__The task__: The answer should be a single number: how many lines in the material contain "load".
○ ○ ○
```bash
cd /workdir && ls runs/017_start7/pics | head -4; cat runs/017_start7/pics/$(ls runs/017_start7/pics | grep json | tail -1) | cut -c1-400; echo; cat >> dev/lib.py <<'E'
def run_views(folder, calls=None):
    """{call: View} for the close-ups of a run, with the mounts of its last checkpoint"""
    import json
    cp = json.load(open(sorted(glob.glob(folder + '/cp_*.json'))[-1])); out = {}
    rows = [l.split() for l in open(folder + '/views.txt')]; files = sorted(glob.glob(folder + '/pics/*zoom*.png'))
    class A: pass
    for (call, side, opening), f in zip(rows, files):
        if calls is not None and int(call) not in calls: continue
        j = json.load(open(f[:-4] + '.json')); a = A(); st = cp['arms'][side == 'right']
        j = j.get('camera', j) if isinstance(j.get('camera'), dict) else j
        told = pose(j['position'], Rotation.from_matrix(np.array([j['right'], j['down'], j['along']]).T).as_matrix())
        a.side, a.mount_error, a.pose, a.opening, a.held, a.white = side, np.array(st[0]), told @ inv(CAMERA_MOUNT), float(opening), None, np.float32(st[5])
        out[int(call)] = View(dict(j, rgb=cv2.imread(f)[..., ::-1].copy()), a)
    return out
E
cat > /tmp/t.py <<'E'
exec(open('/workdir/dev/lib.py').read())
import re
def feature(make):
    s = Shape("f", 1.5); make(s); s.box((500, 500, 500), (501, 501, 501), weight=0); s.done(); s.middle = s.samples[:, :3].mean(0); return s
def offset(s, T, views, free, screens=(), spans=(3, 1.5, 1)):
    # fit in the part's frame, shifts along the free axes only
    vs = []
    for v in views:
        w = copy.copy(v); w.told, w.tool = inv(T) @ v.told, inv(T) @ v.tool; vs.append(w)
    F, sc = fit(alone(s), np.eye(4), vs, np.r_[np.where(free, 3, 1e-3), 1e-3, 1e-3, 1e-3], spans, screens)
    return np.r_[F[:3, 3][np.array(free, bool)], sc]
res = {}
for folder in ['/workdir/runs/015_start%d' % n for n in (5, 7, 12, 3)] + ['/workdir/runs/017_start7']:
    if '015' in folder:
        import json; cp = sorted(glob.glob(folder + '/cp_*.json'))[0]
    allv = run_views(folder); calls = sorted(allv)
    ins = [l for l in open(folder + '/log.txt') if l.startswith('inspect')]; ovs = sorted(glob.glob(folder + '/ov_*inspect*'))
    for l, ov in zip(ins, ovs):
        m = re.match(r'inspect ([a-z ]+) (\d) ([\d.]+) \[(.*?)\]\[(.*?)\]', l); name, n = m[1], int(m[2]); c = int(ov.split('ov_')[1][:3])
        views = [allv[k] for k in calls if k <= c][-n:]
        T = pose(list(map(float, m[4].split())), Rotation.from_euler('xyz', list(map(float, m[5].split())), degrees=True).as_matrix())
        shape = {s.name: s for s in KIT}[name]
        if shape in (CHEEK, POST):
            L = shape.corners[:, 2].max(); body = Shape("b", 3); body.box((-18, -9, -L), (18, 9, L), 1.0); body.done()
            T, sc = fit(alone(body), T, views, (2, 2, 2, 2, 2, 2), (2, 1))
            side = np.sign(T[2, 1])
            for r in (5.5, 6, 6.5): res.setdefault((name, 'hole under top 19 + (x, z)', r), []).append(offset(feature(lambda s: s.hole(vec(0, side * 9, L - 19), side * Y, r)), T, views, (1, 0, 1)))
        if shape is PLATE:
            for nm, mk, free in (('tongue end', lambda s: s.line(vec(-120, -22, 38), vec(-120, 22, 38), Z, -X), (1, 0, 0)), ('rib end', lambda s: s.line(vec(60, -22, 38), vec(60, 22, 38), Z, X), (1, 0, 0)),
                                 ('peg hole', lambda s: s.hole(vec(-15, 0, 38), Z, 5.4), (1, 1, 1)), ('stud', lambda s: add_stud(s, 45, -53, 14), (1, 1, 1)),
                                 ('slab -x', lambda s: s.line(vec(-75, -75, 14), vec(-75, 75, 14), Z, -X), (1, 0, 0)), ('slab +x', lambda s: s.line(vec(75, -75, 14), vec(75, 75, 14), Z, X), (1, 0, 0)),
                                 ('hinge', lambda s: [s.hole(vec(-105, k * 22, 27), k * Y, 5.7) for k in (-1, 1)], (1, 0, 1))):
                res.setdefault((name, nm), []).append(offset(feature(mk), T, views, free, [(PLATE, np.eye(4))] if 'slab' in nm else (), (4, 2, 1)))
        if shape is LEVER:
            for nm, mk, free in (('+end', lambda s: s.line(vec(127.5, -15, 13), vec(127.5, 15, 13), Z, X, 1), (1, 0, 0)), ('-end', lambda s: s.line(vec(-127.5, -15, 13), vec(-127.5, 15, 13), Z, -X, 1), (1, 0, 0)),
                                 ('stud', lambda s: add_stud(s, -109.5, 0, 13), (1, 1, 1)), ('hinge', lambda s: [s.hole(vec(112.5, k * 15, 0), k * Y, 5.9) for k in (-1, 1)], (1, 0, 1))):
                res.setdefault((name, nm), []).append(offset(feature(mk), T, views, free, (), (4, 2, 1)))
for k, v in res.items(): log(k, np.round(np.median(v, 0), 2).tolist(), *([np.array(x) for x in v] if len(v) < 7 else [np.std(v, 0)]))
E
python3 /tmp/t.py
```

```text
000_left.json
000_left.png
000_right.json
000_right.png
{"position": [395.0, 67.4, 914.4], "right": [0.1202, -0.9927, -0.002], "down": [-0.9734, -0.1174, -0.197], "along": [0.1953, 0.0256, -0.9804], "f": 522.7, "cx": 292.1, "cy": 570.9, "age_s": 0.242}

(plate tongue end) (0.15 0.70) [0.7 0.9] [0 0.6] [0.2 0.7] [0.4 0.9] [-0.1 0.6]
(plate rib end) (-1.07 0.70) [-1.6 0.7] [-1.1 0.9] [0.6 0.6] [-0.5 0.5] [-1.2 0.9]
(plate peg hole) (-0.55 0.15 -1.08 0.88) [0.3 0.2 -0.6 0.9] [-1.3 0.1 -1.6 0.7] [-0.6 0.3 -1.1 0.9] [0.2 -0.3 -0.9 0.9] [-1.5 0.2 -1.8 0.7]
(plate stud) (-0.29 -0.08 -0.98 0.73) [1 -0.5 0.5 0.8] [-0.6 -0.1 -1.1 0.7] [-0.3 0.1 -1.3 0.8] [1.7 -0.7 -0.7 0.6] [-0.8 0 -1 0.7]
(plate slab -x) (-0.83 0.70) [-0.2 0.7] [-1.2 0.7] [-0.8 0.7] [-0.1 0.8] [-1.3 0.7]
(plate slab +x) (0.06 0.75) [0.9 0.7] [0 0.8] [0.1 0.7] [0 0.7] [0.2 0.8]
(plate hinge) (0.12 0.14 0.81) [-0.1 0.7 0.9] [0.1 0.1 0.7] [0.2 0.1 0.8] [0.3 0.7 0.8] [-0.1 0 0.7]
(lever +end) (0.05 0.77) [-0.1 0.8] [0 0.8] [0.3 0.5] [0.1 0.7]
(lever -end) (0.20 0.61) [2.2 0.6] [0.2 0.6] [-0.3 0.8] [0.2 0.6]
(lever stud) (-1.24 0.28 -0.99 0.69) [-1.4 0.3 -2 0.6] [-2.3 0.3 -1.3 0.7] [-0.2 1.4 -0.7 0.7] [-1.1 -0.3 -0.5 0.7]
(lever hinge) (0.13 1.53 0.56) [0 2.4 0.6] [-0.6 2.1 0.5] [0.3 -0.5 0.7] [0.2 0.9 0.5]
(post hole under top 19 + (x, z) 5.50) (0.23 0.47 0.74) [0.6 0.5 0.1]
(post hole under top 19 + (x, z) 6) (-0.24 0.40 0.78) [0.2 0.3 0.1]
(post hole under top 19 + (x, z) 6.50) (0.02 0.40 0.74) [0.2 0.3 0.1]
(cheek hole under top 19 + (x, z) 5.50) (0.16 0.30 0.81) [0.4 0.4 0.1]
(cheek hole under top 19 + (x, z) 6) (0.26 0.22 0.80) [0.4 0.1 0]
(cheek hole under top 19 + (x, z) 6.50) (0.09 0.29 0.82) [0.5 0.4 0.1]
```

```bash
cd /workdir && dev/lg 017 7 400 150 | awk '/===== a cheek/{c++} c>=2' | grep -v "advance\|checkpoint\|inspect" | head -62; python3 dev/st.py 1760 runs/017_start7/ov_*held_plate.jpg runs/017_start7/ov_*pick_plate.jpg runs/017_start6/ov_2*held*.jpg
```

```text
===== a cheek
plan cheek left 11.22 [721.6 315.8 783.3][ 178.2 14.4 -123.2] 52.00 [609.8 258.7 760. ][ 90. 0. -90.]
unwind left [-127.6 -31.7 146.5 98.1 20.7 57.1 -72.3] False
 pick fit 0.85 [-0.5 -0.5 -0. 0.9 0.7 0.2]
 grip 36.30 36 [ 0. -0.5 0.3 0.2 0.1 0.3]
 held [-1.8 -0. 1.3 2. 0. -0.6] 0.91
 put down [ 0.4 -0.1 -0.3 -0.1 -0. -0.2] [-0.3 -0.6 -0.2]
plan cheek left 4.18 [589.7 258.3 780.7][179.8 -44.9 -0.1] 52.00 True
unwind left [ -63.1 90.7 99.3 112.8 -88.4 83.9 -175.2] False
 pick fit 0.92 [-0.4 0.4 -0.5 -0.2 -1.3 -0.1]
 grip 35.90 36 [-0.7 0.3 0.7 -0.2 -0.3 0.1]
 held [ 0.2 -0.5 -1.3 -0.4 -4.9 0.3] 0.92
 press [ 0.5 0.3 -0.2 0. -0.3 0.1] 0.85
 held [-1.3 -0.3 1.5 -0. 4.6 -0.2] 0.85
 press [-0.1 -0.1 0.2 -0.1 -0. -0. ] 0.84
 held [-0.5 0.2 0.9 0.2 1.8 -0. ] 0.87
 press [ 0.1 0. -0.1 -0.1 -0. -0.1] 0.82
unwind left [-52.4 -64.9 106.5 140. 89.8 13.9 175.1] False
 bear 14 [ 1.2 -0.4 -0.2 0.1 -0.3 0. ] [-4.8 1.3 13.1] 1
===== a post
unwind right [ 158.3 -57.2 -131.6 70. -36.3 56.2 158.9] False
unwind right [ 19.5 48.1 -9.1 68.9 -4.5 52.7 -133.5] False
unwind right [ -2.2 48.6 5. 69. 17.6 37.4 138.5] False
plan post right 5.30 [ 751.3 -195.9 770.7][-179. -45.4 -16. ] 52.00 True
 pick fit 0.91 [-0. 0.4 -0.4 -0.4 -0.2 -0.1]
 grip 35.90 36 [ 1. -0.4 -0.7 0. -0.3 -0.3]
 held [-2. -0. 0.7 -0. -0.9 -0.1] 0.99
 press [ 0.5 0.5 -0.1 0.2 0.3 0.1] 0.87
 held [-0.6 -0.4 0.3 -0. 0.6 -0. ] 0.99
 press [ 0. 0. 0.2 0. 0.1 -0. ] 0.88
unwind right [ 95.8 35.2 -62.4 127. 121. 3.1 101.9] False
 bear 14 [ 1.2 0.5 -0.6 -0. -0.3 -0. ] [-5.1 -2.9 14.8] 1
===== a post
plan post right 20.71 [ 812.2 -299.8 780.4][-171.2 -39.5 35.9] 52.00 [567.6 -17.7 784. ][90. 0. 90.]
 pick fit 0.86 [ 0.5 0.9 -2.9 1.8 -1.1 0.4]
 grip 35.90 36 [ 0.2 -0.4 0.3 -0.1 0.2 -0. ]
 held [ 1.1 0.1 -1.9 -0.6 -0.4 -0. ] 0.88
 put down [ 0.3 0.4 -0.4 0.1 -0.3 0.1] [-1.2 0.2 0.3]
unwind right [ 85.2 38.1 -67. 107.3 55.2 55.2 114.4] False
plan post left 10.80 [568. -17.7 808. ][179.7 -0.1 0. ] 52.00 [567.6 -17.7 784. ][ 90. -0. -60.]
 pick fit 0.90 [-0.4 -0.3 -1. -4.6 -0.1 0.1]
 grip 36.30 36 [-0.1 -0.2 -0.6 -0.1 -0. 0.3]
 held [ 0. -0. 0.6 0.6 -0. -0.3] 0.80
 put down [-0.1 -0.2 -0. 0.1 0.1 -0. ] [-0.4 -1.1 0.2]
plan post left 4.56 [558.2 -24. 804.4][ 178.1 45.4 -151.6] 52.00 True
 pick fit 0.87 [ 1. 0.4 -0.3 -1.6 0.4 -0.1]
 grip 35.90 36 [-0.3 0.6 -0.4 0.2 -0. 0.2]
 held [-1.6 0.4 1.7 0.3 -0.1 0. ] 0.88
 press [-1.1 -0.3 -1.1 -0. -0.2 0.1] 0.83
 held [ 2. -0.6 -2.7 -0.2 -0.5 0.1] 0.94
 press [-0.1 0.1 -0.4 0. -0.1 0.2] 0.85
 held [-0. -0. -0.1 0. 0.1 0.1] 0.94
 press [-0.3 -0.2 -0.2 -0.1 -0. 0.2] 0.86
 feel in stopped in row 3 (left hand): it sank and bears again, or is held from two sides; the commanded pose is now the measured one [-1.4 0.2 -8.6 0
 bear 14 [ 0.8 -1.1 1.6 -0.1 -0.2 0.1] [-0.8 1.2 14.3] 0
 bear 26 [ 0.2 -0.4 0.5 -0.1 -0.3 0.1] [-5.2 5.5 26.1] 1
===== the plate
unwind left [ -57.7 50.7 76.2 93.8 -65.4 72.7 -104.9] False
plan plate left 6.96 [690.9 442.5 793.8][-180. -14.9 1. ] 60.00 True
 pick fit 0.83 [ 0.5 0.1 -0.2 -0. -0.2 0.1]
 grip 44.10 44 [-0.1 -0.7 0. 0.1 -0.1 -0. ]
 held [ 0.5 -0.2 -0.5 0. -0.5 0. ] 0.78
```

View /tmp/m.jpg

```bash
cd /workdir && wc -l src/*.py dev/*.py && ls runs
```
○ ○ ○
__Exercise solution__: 2